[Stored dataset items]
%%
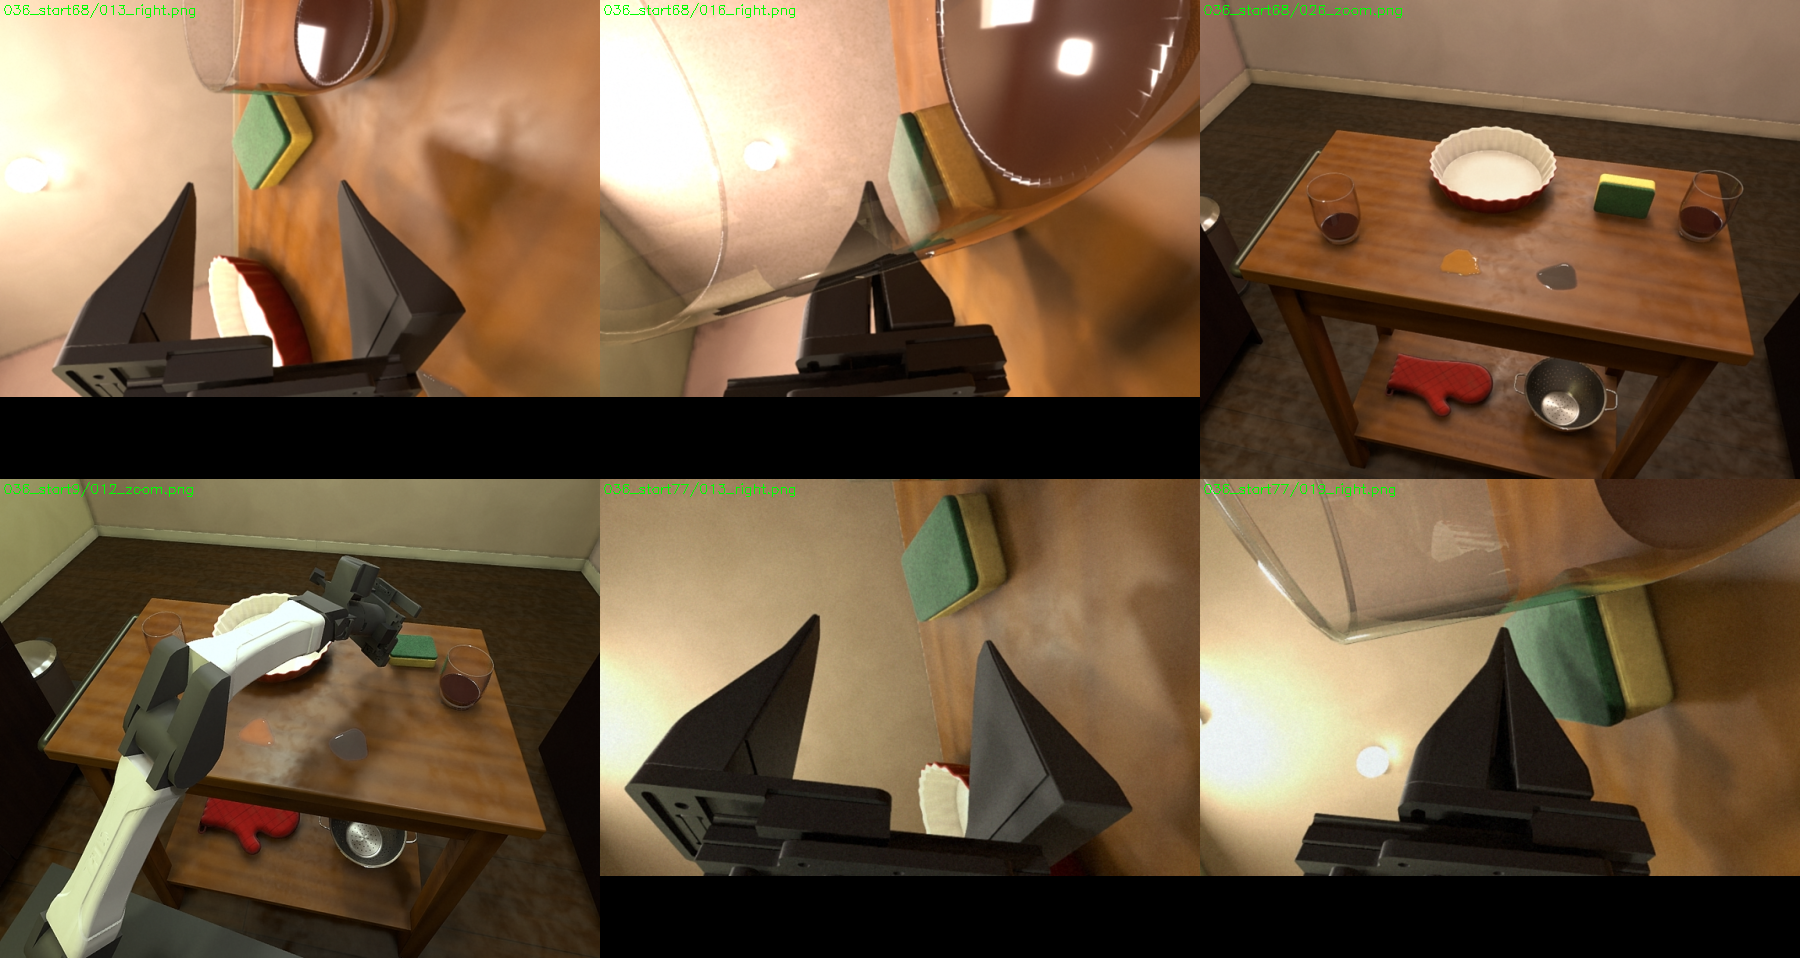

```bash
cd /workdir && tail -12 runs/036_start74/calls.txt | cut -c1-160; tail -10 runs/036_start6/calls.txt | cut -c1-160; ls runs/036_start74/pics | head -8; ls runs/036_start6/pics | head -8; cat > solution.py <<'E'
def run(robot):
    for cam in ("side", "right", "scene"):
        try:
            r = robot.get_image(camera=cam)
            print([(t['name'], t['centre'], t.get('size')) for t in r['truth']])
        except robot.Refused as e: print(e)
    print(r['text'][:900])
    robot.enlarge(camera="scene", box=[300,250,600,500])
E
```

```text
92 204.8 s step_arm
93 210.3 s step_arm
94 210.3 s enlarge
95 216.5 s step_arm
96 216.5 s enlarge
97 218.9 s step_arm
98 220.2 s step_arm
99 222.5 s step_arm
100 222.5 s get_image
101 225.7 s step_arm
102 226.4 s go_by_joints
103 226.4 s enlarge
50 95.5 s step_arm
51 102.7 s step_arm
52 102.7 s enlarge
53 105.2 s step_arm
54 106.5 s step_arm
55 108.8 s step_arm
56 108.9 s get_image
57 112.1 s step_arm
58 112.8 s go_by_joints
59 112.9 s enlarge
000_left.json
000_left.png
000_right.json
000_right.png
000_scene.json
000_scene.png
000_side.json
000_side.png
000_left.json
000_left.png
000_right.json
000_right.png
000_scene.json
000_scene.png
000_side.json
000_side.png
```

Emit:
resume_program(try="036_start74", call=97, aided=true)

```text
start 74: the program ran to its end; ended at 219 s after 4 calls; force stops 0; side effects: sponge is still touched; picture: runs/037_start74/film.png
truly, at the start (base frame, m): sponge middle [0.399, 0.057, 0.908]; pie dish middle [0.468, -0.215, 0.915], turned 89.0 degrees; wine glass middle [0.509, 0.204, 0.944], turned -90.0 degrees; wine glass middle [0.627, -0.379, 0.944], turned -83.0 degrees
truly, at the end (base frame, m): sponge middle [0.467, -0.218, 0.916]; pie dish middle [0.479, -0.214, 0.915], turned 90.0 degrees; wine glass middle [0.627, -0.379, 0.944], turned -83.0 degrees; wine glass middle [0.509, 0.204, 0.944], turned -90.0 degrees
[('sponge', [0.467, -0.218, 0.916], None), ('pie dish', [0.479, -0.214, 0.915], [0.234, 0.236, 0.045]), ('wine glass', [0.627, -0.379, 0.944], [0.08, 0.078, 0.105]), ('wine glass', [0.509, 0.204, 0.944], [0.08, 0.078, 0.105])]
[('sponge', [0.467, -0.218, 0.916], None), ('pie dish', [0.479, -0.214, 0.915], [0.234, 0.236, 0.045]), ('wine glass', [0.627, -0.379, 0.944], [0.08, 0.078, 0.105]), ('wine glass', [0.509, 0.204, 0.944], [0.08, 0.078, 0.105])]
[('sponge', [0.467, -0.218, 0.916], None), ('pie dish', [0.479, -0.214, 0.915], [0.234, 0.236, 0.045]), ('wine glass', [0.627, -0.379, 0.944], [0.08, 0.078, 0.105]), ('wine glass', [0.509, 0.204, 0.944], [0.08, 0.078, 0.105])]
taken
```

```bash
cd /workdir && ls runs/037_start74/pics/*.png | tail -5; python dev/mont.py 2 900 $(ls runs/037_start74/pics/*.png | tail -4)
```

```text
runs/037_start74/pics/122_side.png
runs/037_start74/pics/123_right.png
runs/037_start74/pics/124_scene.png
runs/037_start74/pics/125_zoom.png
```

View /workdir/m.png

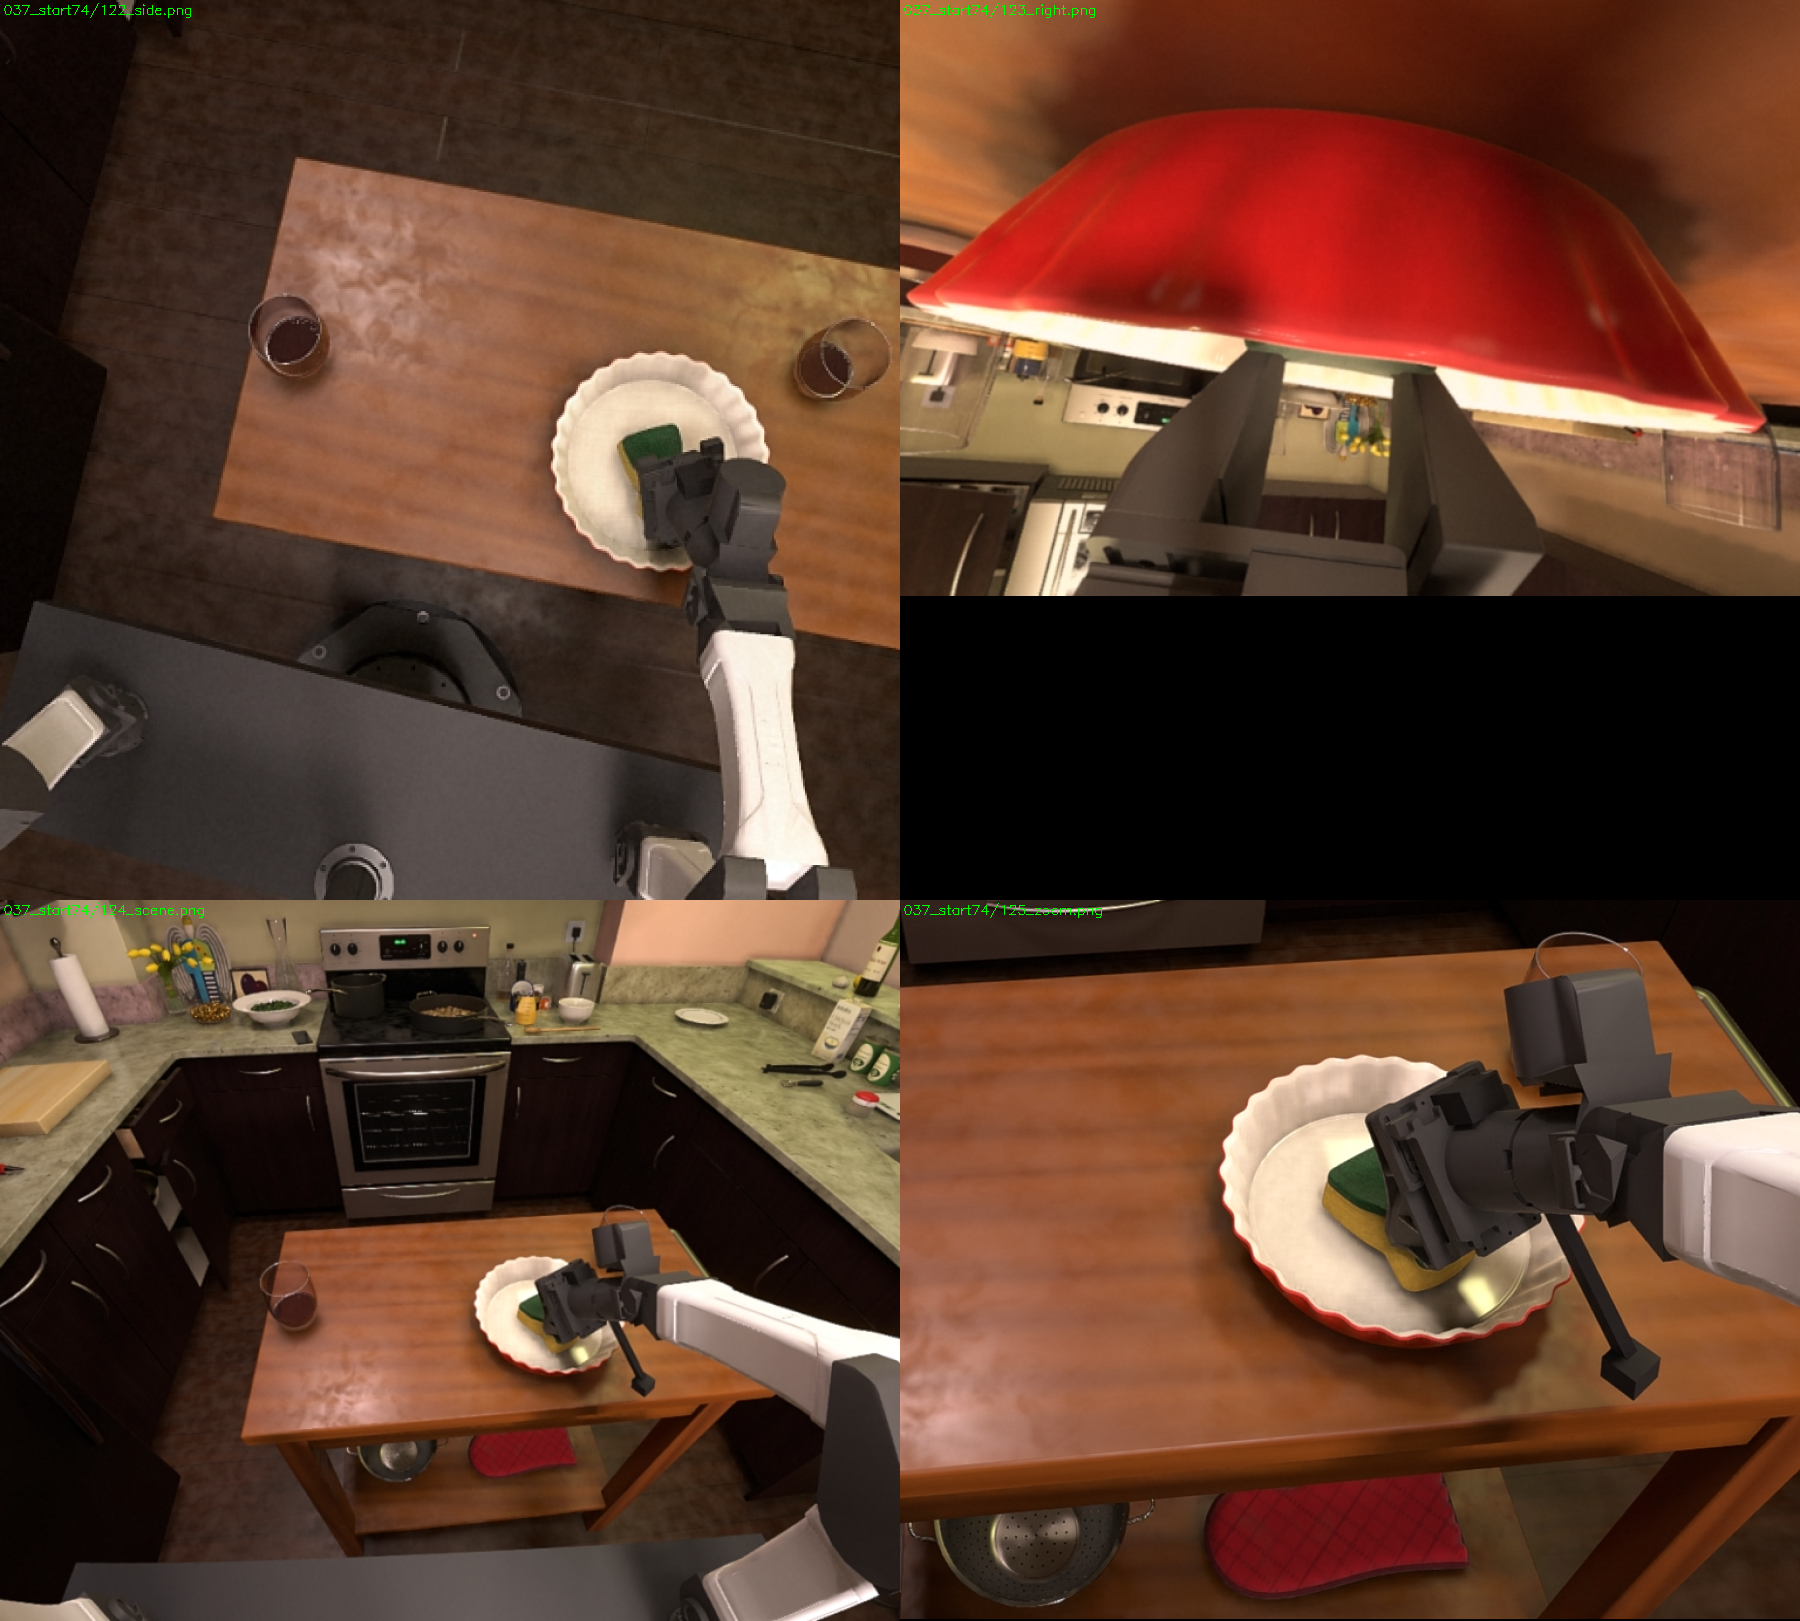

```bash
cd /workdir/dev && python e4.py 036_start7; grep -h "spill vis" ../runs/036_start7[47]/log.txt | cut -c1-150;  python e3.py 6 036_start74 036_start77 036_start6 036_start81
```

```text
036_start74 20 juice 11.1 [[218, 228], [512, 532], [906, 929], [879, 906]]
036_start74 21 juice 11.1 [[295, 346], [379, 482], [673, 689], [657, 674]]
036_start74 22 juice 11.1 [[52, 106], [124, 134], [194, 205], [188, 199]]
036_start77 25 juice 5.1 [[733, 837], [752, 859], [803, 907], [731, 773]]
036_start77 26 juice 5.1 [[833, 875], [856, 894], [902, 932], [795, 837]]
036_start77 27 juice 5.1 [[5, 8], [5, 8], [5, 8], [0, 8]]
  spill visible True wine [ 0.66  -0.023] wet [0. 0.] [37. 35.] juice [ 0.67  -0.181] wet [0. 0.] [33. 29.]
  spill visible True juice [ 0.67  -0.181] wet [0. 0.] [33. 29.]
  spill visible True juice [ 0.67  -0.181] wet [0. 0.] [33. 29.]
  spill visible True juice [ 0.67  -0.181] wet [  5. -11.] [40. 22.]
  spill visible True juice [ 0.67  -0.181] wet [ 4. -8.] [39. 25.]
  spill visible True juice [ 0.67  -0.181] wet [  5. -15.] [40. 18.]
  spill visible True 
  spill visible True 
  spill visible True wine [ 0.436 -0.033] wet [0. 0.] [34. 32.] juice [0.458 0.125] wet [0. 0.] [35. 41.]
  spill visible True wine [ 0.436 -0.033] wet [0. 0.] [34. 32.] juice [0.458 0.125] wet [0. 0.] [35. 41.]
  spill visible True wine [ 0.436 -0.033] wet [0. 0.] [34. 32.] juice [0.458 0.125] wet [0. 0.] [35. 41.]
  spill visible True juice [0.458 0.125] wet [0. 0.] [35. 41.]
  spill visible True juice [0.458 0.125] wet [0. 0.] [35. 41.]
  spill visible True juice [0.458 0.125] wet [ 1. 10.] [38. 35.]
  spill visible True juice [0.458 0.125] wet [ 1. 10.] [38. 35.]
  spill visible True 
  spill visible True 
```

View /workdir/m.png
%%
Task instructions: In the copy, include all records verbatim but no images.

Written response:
```bash
cd /workdir && tail -12 runs/036_start74/calls.txt | cut -c1-160; tail -10 runs/036_start6/calls.txt | cut -c1-160; ls runs/036_start74/pics | head -8; ls runs/036_start6/pics | head -8; cat > solution.py <<'E'
def run(robot):
    for cam in ("side", "right", "scene"):
        try:
            r = robot.get_image(camera=cam)
            print([(t['name'], t['centre'], t.get('size')) for t in r['truth']])
        except robot.Refused as e: print(e)
    print(r['text'][:900])
    robot.enlarge(camera="scene", box=[300,250,600,500])
E
```

```text
92 204.8 s step_arm
93 210.3 s step_arm
94 210.3 s enlarge
95 216.5 s step_arm
96 216.5 s enlarge
97 218.9 s step_arm
98 220.2 s step_arm
99 222.5 s step_arm
100 222.5 s get_image
101 225.7 s step_arm
102 226.4 s go_by_joints
103 226.4 s enlarge
50 95.5 s step_arm
51 102.7 s step_arm
52 102.7 s enlarge
53 105.2 s step_arm
54 106.5 s step_arm
55 108.8 s step_arm
56 108.9 s get_image
57 112.1 s step_arm
58 112.8 s go_by_joints
59 112.9 s enlarge
000_left.json
000_left.png
000_right.json
000_right.png
000_scene.json
000_scene.png
000_side.json
000_side.png
000_left.json
000_left.png
000_right.json
000_right.png
000_scene.json
000_scene.png
000_side.json
000_side.png
```

Emit:
resume_program(try="036_start74", call=97, aided=true)

```text
start 74: the program ran to its end; ended at 219 s after 4 calls; force stops 0; side effects: sponge is still touched; picture: runs/037_start74/film.png
truly, at the start (base frame, m): sponge middle [0.399, 0.057, 0.908]; pie dish middle [0.468, -0.215, 0.915], turned 89.0 degrees; wine glass middle [0.509, 0.204, 0.944], turned -90.0 degrees; wine glass middle [0.627, -0.379, 0.944], turned -83.0 degrees
truly, at the end (base frame, m): sponge middle [0.467, -0.218, 0.916]; pie dish middle [0.479, -0.214, 0.915], turned 90.0 degrees; wine glass middle [0.627, -0.379, 0.944], turned -83.0 degrees; wine glass middle [0.509, 0.204, 0.944], turned -90.0 degrees
[('sponge', [0.467, -0.218, 0.916], None), ('pie dish', [0.479, -0.214, 0.915], [0.234, 0.236, 0.045]), ('wine glass', [0.627, -0.379, 0.944], [0.08, 0.078, 0.105]), ('wine glass', [0.509, 0.204, 0.944], [0.08, 0.078, 0.105])]
[('sponge', [0.467, -0.218, 0.916], None), ('pie dish', [0.479, -0.214, 0.915], [0.234, 0.236, 0.045]), ('wine glass', [0.627, -0.379, 0.944], [0.08, 0.078, 0.105]), ('wine glass', [0.509, 0.204, 0.944], [0.08, 0.078, 0.105])]
[('sponge', [0.467, -0.218, 0.916], None), ('pie dish', [0.479, -0.214, 0.915], [0.234, 0.236, 0.045]), ('wine glass', [0.627, -0.379, 0.944], [0.08, 0.078, 0.105]), ('wine glass', [0.509, 0.204, 0.944], [0.08, 0.078, 0.105])]
taken
```

```bash
cd /workdir && ls runs/037_start74/pics/*.png | tail -5; python dev/mont.py 2 900 $(ls runs/037_start74/pics/*.png | tail -4)
```

```text
runs/037_start74/pics/122_side.png
runs/037_start74/pics/123_right.png
runs/037_start74/pics/124_scene.png
runs/037_start74/pics/125_zoom.png
```

View /workdir/m.png


```bash
cd /workdir/dev && python e4.py 036_start7; grep -h "spill vis" ../runs/036_start7[47]/log.txt | cut -c1-150;  python e3.py 6 036_start74 036_start77 036_start6 036_start81
```

```text
036_start74 20 juice 11.1 [[218, 228], [512, 532], [906, 929], [879, 906]]
036_start74 21 juice 11.1 [[295, 346], [379, 482], [673, 689], [657, 674]]
036_start74 22 juice 11.1 [[52, 106], [124, 134], [194, 205], [188, 199]]
036_start77 25 juice 5.1 [[733, 837], [752, 859], [803, 907], [731, 773]]
036_start77 26 juice 5.1 [[833, 875], [856, 894], [902, 932], [795, 837]]
036_start77 27 juice 5.1 [[5, 8], [5, 8], [5, 8], [0, 8]]
  spill visible True wine [ 0.66  -0.023] wet [0. 0.] [37. 35.] juice [ 0.67  -0.181] wet [0. 0.] [33. 29.]
  spill visible True juice [ 0.67  -0.181] wet [0. 0.] [33. 29.]
  spill visible True juice [ 0.67  -0.181] wet [0. 0.] [33. 29.]
  spill visible True juice [ 0.67  -0.181] wet [  5. -11.] [40. 22.]
  spill visible True juice [ 0.67  -0.181] wet [ 4. -8.] [39. 25.]
  spill visible True juice [ 0.67  -0.181] wet [  5. -15.] [40. 18.]
  spill visible True 
  spill visible True 
  spill visible True wine [ 0.436 -0.033] wet [0. 0.] [34. 32.] juice [0.458 0.125] wet [0. 0.] [35. 41.]
  spill visible True wine [ 0.436 -0.033] wet [0. 0.] [34. 32.] juice [0.458 0.125] wet [0. 0.] [35. 41.]
  spill visible True wine [ 0.436 -0.033] wet [0. 0.] [34. 32.] juice [0.458 0.125] wet [0. 0.] [35. 41.]
  spill visible True juice [0.458 0.125] wet [0. 0.] [35. 41.]
  spill visible True juice [0.458 0.125] wet [0. 0.] [35. 41.]
  spill visible True juice [0.458 0.125] wet [ 1. 10.] [38. 35.]
  spill visible True juice [0.458 0.125] wet [ 1. 10.] [38. 35.]
  spill visible True 
  spill visible True 
```

View /workdir/m.png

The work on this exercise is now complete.